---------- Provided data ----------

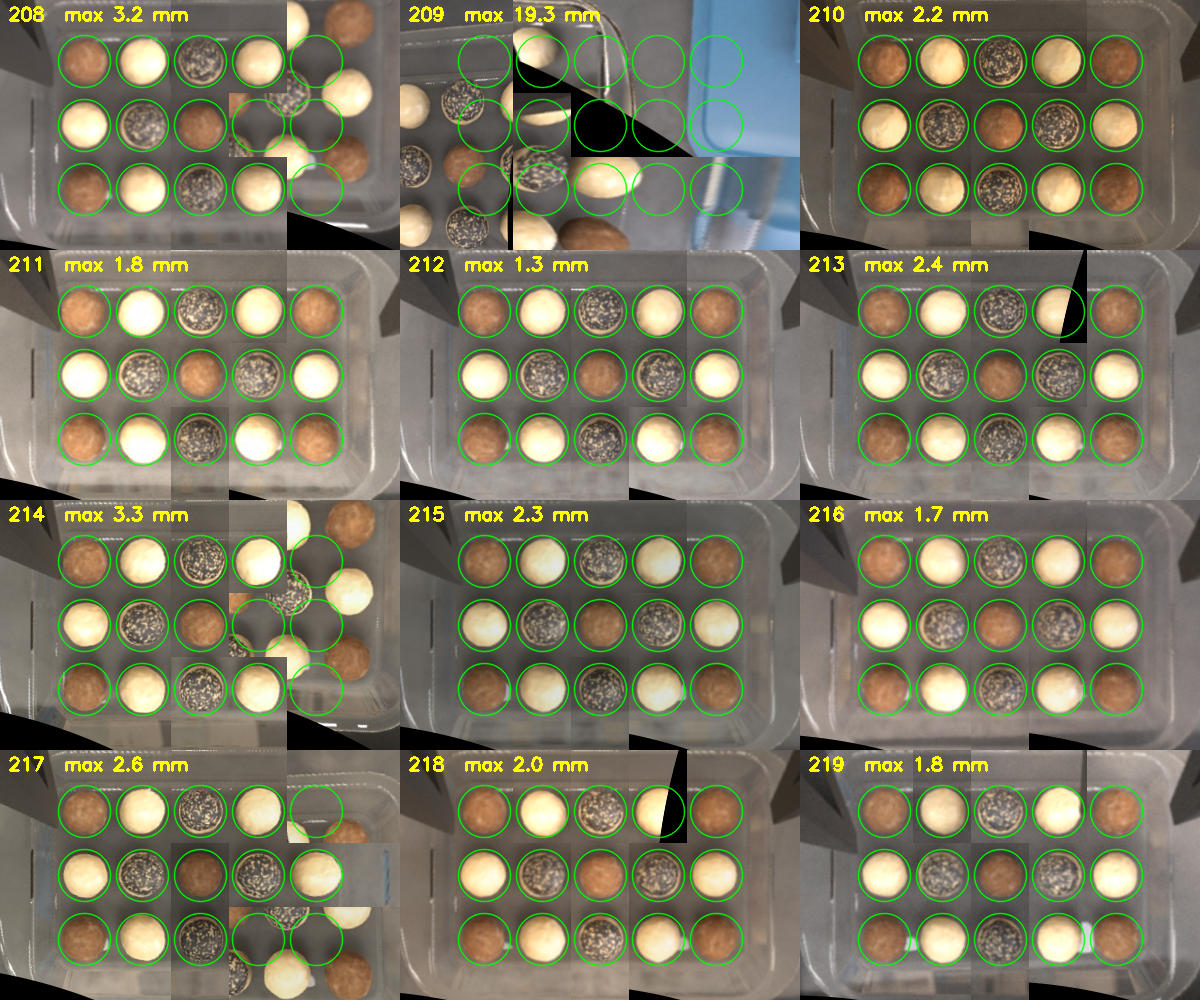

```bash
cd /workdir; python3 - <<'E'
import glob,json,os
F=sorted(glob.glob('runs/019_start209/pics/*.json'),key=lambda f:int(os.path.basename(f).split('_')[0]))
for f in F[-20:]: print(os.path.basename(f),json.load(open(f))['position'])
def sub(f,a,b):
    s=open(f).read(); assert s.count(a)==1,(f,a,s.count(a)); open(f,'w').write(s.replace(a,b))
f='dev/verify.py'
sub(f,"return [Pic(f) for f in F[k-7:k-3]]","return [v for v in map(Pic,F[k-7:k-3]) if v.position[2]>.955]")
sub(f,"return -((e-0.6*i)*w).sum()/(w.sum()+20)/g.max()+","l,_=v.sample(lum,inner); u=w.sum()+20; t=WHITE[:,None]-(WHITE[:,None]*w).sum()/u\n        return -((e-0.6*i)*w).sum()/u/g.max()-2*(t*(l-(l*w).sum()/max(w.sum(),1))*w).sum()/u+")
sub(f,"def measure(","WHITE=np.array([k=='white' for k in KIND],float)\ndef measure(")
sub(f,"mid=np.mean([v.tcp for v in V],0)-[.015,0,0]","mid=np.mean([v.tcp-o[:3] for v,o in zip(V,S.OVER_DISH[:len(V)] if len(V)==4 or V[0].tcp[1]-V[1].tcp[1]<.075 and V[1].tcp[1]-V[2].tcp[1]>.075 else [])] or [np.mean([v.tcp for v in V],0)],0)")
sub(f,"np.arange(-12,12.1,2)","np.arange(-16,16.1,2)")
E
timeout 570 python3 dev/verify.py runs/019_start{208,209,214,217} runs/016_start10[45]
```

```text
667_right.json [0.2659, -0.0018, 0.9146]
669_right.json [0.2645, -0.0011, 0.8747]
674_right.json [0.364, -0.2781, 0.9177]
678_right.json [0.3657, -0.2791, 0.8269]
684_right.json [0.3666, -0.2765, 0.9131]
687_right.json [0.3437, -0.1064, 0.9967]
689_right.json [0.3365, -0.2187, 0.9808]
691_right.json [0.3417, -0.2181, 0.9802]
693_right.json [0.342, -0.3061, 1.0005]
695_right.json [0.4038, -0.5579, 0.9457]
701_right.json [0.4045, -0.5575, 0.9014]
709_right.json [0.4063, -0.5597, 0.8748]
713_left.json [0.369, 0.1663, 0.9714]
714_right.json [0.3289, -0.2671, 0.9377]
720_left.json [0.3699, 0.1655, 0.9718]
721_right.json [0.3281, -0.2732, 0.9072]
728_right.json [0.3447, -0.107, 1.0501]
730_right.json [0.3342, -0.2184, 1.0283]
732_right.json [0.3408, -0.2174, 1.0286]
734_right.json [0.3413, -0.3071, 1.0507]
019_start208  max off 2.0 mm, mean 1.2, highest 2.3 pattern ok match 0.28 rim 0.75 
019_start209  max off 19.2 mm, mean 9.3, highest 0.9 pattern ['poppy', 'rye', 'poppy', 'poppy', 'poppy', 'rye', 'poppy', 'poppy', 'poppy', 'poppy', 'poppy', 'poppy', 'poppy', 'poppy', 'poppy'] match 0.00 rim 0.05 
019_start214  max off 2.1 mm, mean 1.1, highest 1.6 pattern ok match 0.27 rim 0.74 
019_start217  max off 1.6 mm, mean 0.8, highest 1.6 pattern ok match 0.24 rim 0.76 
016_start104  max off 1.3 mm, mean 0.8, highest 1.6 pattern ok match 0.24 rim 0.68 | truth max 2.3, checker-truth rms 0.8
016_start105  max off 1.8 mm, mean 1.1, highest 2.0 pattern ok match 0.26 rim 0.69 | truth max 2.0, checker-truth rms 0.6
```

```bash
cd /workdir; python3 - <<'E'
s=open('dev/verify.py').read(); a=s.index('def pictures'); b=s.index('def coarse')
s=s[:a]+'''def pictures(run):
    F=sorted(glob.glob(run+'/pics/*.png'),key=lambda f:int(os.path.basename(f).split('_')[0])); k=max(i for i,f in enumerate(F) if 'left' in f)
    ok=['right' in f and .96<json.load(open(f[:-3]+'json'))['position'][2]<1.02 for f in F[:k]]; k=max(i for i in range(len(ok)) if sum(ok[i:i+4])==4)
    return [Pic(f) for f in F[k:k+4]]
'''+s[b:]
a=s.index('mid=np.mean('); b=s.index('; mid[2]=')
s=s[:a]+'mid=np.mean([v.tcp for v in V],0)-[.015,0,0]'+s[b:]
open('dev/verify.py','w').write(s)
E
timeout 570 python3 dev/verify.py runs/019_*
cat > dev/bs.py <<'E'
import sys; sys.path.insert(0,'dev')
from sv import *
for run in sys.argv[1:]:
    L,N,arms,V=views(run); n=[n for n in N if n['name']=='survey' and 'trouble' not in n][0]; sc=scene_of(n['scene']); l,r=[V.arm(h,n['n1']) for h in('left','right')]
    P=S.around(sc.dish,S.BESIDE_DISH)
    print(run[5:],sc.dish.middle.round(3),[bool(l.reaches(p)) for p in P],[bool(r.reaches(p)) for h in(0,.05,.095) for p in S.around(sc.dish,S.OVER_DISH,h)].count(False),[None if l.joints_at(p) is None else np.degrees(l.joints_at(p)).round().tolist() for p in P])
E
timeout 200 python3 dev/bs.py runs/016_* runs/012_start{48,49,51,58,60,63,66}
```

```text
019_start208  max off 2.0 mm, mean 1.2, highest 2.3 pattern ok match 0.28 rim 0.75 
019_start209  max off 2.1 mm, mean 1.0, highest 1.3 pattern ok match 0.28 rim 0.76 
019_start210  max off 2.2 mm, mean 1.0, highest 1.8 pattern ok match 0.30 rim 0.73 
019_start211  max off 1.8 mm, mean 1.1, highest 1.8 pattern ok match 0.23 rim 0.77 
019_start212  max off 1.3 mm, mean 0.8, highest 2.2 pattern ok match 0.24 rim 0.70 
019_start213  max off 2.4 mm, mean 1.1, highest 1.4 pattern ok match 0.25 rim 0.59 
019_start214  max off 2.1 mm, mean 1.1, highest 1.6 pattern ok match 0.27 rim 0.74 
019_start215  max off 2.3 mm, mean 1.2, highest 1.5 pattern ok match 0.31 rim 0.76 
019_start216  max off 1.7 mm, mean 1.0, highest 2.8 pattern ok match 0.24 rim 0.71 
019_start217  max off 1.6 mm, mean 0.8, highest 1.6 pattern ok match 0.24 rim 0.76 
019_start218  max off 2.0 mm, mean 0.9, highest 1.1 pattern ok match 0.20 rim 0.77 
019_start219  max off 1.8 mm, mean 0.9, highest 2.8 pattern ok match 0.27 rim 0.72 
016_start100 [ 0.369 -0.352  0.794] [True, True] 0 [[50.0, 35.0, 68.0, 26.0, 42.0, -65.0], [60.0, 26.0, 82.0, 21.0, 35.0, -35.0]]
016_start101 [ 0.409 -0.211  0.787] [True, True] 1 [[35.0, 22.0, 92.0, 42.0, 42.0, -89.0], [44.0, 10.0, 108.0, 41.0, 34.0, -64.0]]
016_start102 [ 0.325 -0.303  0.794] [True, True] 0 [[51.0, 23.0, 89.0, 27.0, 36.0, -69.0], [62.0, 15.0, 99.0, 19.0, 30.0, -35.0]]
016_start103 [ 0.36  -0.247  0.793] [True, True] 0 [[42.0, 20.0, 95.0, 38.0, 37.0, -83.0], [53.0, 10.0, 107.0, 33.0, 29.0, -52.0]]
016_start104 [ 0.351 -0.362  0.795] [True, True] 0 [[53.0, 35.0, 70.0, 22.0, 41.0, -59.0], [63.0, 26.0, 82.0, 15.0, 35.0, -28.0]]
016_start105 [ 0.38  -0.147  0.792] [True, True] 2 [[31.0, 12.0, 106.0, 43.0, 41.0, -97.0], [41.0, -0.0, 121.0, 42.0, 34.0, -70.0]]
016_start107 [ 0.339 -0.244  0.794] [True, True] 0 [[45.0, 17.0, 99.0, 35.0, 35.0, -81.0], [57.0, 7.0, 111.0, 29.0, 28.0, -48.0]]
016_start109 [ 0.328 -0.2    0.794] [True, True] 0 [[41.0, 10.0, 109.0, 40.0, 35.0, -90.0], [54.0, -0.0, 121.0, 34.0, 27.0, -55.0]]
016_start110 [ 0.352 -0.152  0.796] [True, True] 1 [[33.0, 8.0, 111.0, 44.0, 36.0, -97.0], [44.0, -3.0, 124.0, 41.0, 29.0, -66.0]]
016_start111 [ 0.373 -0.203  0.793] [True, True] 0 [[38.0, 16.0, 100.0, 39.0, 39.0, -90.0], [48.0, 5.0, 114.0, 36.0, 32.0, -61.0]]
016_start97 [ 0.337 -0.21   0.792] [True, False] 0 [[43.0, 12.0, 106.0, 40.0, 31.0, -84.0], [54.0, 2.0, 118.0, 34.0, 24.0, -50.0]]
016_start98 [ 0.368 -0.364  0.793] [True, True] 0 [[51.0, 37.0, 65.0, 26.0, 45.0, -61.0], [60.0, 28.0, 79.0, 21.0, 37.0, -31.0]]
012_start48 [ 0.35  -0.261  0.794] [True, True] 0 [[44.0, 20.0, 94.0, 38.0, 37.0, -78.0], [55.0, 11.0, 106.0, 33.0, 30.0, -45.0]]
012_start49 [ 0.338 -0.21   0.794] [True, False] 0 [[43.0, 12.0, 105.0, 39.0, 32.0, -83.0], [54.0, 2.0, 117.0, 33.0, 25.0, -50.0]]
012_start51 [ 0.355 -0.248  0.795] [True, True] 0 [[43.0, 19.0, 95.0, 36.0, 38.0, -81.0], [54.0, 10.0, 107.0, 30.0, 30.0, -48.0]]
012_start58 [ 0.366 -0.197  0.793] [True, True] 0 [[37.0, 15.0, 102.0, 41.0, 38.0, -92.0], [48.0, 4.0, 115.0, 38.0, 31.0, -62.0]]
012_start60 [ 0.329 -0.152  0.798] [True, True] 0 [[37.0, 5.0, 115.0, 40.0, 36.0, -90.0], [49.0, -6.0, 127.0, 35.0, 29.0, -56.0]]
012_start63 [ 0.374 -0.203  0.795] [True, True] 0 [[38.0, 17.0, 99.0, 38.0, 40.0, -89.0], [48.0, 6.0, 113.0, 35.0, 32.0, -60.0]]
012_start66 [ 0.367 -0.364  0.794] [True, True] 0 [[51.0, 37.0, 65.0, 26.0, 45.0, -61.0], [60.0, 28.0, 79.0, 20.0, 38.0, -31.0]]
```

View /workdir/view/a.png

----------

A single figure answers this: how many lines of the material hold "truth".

2